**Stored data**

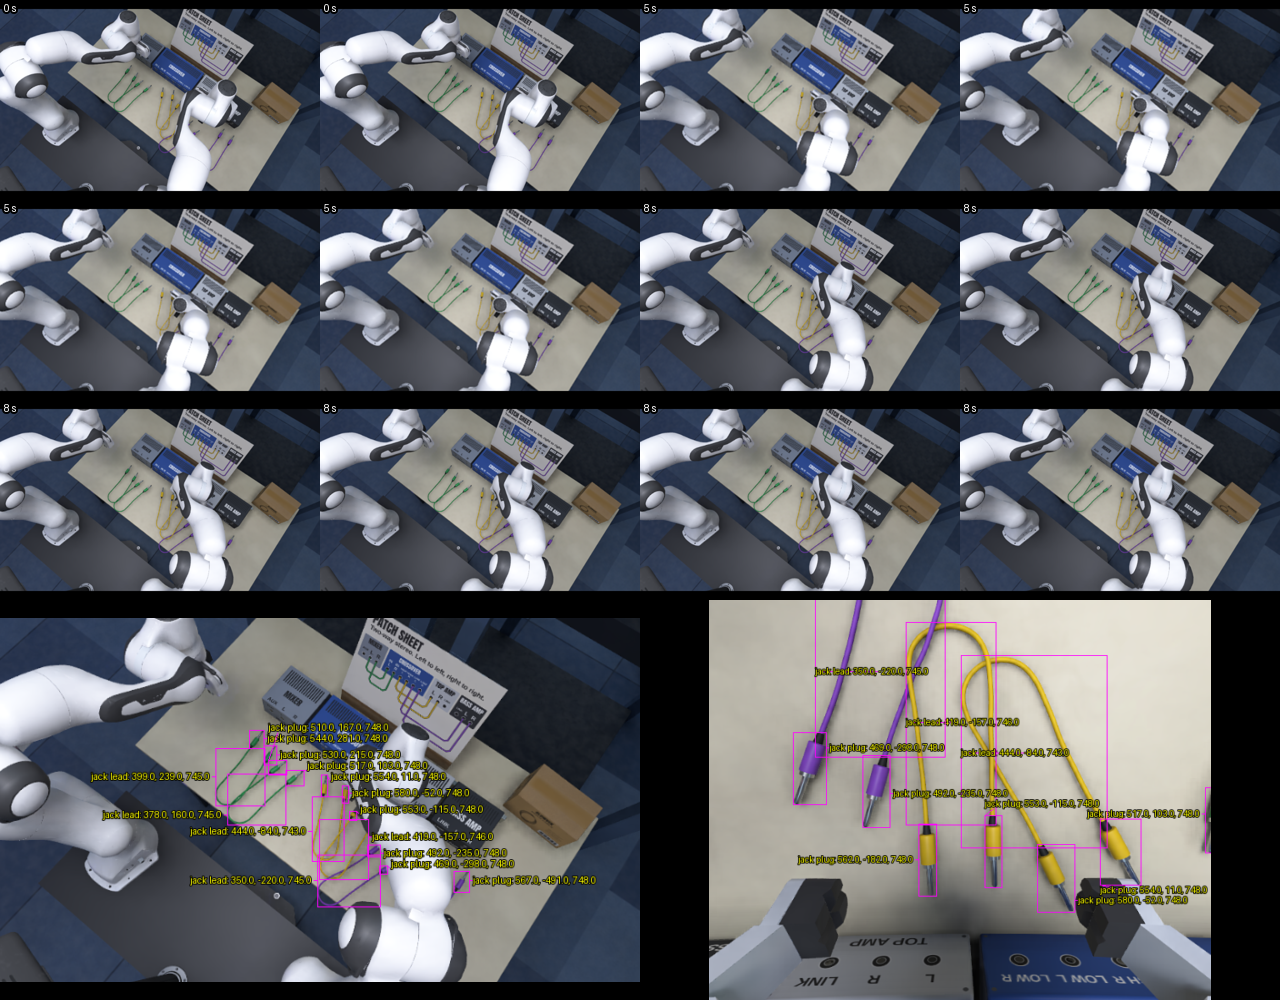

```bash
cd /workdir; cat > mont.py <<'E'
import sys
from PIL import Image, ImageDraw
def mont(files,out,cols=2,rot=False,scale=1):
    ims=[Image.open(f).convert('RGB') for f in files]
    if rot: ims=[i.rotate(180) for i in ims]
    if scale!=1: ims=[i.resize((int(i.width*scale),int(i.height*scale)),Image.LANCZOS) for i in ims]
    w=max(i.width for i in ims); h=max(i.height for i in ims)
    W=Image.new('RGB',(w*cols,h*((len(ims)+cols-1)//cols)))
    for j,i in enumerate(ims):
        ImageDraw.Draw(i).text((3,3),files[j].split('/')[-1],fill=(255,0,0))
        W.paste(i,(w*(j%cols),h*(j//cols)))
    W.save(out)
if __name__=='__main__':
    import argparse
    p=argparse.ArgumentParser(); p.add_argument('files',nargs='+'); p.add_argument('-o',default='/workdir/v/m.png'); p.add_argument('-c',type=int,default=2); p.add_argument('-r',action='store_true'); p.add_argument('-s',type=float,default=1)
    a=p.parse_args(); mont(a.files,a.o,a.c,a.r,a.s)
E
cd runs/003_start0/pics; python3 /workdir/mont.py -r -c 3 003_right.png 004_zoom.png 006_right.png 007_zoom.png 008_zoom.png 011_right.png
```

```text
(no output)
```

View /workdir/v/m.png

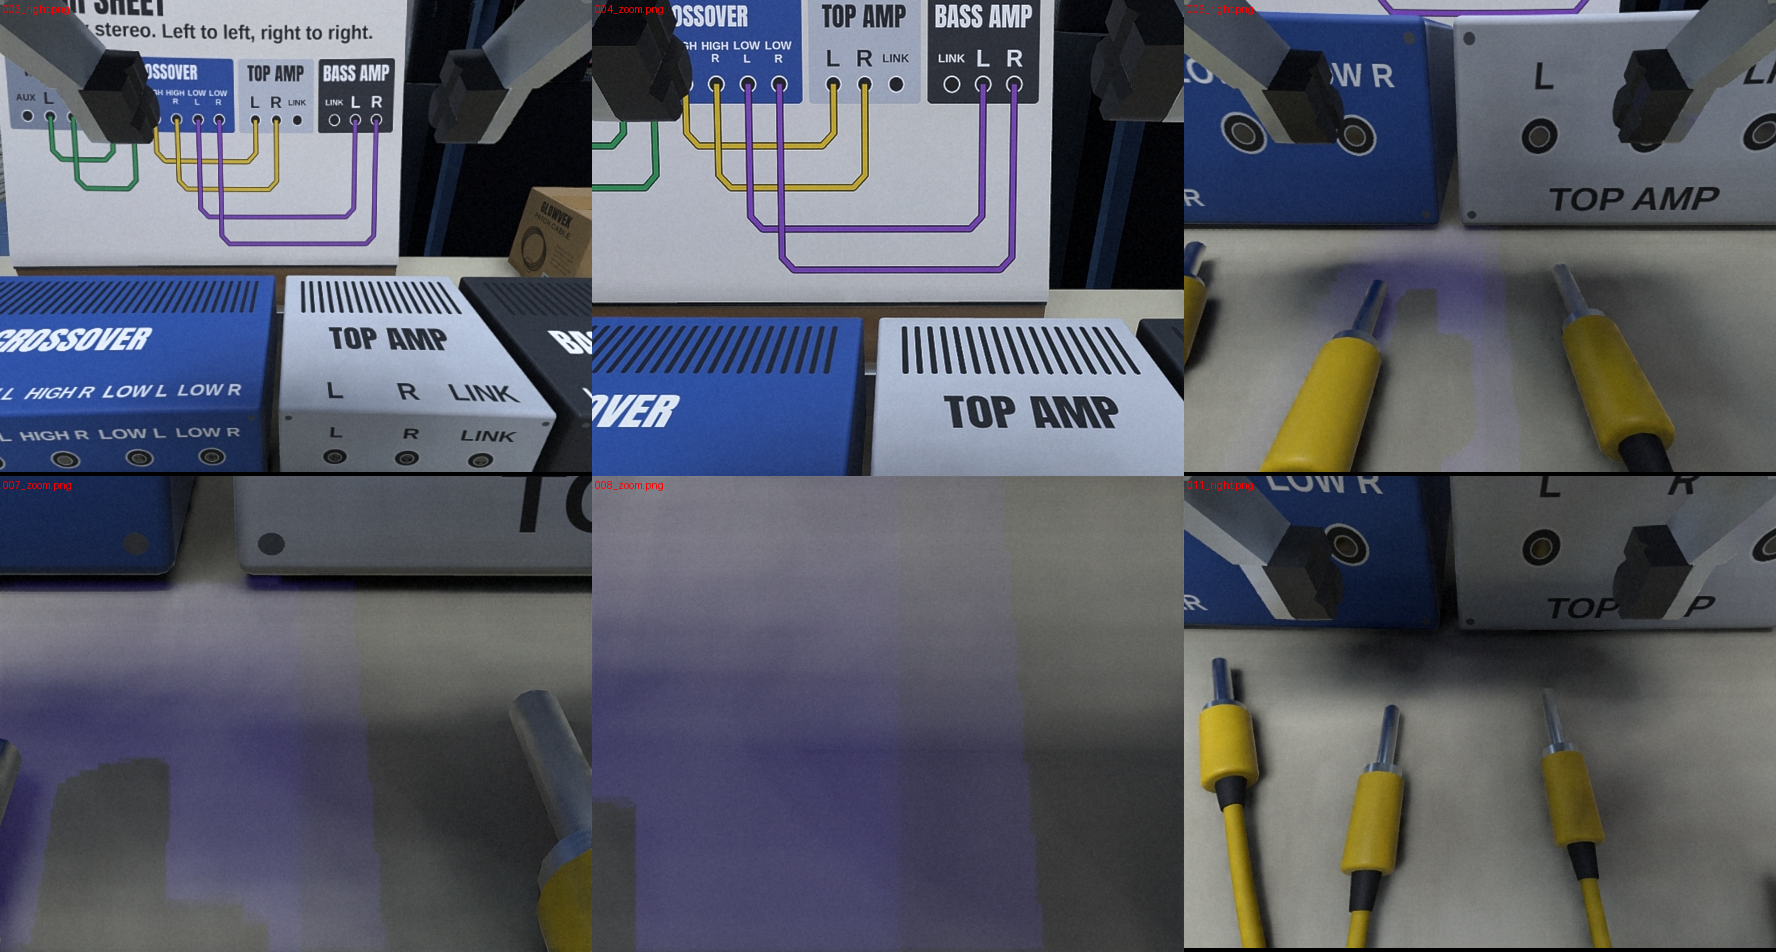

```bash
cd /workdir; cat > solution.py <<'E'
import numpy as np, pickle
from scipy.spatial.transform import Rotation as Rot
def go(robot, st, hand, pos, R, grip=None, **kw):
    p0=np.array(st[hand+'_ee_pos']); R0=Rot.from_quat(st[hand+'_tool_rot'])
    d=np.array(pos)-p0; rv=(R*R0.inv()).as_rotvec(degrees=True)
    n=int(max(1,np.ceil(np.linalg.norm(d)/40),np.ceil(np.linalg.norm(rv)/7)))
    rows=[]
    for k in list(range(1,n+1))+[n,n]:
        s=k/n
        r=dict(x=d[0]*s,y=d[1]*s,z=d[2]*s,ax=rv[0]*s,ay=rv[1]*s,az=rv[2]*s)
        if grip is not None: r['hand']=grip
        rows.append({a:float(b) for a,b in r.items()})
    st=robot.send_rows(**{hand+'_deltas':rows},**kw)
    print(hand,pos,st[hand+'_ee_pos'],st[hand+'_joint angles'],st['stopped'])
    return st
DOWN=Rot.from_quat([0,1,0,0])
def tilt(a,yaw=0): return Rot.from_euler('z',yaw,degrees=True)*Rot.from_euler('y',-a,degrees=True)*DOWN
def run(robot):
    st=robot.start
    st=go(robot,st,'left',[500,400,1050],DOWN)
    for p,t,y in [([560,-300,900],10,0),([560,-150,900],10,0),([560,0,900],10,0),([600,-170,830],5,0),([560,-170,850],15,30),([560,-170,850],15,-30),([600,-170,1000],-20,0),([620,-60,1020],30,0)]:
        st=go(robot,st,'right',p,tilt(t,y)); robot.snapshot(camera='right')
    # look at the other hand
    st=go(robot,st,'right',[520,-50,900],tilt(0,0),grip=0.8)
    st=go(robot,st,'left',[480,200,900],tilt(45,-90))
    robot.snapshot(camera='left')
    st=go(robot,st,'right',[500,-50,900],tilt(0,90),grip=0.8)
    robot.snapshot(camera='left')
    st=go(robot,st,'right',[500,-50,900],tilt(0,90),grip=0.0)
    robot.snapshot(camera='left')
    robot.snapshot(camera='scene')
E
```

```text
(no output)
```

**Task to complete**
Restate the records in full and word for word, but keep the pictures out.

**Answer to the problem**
```bash
cd /workdir; cat > mont.py <<'E'
import sys
from PIL import Image, ImageDraw
def mont(files,out,cols=2,rot=False,scale=1):
    ims=[Image.open(f).convert('RGB') for f in files]
    if rot: ims=[i.rotate(180) for i in ims]
    if scale!=1: ims=[i.resize((int(i.width*scale),int(i.height*scale)),Image.LANCZOS) for i in ims]
    w=max(i.width for i in ims); h=max(i.height for i in ims)
    W=Image.new('RGB',(w*cols,h*((len(ims)+cols-1)//cols)))
    for j,i in enumerate(ims):
        ImageDraw.Draw(i).text((3,3),files[j].split('/')[-1],fill=(255,0,0))
        W.paste(i,(w*(j%cols),h*(j//cols)))
    W.save(out)
if __name__=='__main__':
    import argparse
    p=argparse.ArgumentParser(); p.add_argument('files',nargs='+'); p.add_argument('-o',default='/workdir/v/m.png'); p.add_argument('-c',type=int,default=2); p.add_argument('-r',action='store_true'); p.add_argument('-s',type=float,default=1)
    a=p.parse_args(); mont(a.files,a.o,a.c,a.r,a.s)
E
cd runs/003_start0/pics; python3 /workdir/mont.py -r -c 3 003_right.png 004_zoom.png 006_right.png 007_zoom.png 008_zoom.png 011_right.png
```

```text
(no output)
```

View /workdir/v/m.png


```bash
cd /workdir; cat > solution.py <<'E'
import numpy as np, pickle
from scipy.spatial.transform import Rotation as Rot
def go(robot, st, hand, pos, R, grip=None, **kw):
    p0=np.array(st[hand+'_ee_pos']); R0=Rot.from_quat(st[hand+'_tool_rot'])
    d=np.array(pos)-p0; rv=(R*R0.inv()).as_rotvec(degrees=True)
    n=int(max(1,np.ceil(np.linalg.norm(d)/40),np.ceil(np.linalg.norm(rv)/7)))
    rows=[]
    for k in list(range(1,n+1))+[n,n]:
        s=k/n
        r=dict(x=d[0]*s,y=d[1]*s,z=d[2]*s,ax=rv[0]*s,ay=rv[1]*s,az=rv[2]*s)
        if grip is not None: r['hand']=grip
        rows.append({a:float(b) for a,b in r.items()})
    st=robot.send_rows(**{hand+'_deltas':rows},**kw)
    print(hand,pos,st[hand+'_ee_pos'],st[hand+'_joint angles'],st['stopped'])
    return st
DOWN=Rot.from_quat([0,1,0,0])
def tilt(a,yaw=0): return Rot.from_euler('z',yaw,degrees=True)*Rot.from_euler('y',-a,degrees=True)*DOWN
def run(robot):
    st=robot.start
    st=go(robot,st,'left',[500,400,1050],DOWN)
    for p,t,y in [([560,-300,900],10,0),([560,-150,900],10,0),([560,0,900],10,0),([600,-170,830],5,0),([560,-170,850],15,30),([560,-170,850],15,-30),([600,-170,1000],-20,0),([620,-60,1020],30,0)]:
        st=go(robot,st,'right',p,tilt(t,y)); robot.snapshot(camera='right')
    # look at the other hand
    st=go(robot,st,'right',[520,-50,900],tilt(0,0),grip=0.8)
    st=go(robot,st,'left',[480,200,900],tilt(45,-90))
    robot.snapshot(camera='left')
    st=go(robot,st,'right',[500,-50,900],tilt(0,90),grip=0.8)
    robot.snapshot(camera='left')
    st=go(robot,st,'right',[500,-50,900],tilt(0,90),grip=0.0)
    robot.snapshot(camera='left')
    robot.snapshot(camera='scene')
E
```

```text
(no output)
```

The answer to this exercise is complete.